Un anno fa – all’inizio della pandemia – la crisi economica spinse il mondo del calcio a fare i conti in tasca. Honda Japan – ex Milan – ha messo a disposizione del Botafogo i suoi stipendi mensili, in quanto il promettente centrocampista del Newcastle Matthew Longstaff, tra l’altro il giovane meno pagato della Premier League, ha deciso di tagliare il suo stipendio del 30% da devolvere al Servizio Sanitario Nazionale, Servizio sanitario nazionale britannico. Buoni esempi, ma isolati. In Italia era un’antologia di buoni propositi.

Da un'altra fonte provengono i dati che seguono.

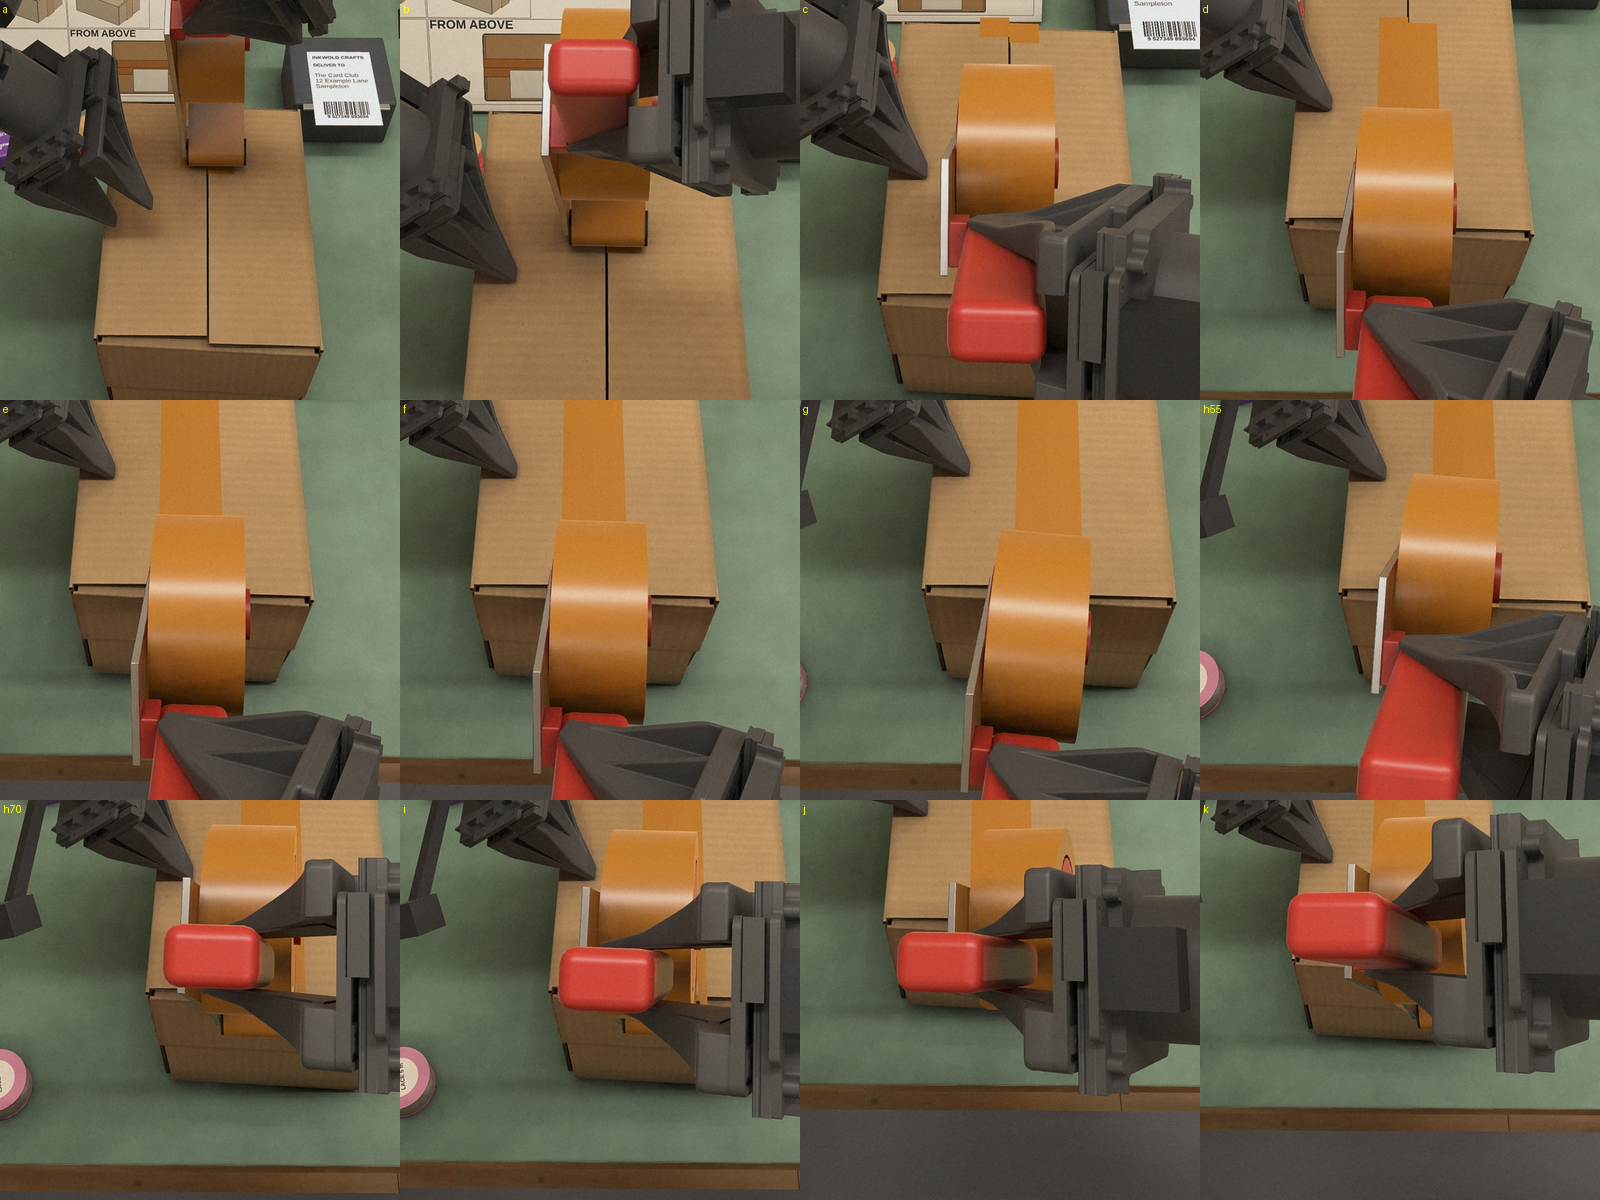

L’intera categoria di calciatori – ranghi eletti – si è detta pronta a tagliare, arrendersi, ridurre gli stipendi. Infatti – con pochissime eccezioni – un anno dopo abbiamo scoperto che non si arrendevano. Semplice: no oggi, ma domani sì. Dividete i salari, ritardate i pagamenti. Lo sappiamo: il calcio è un mondo per adulti, esci da professionista.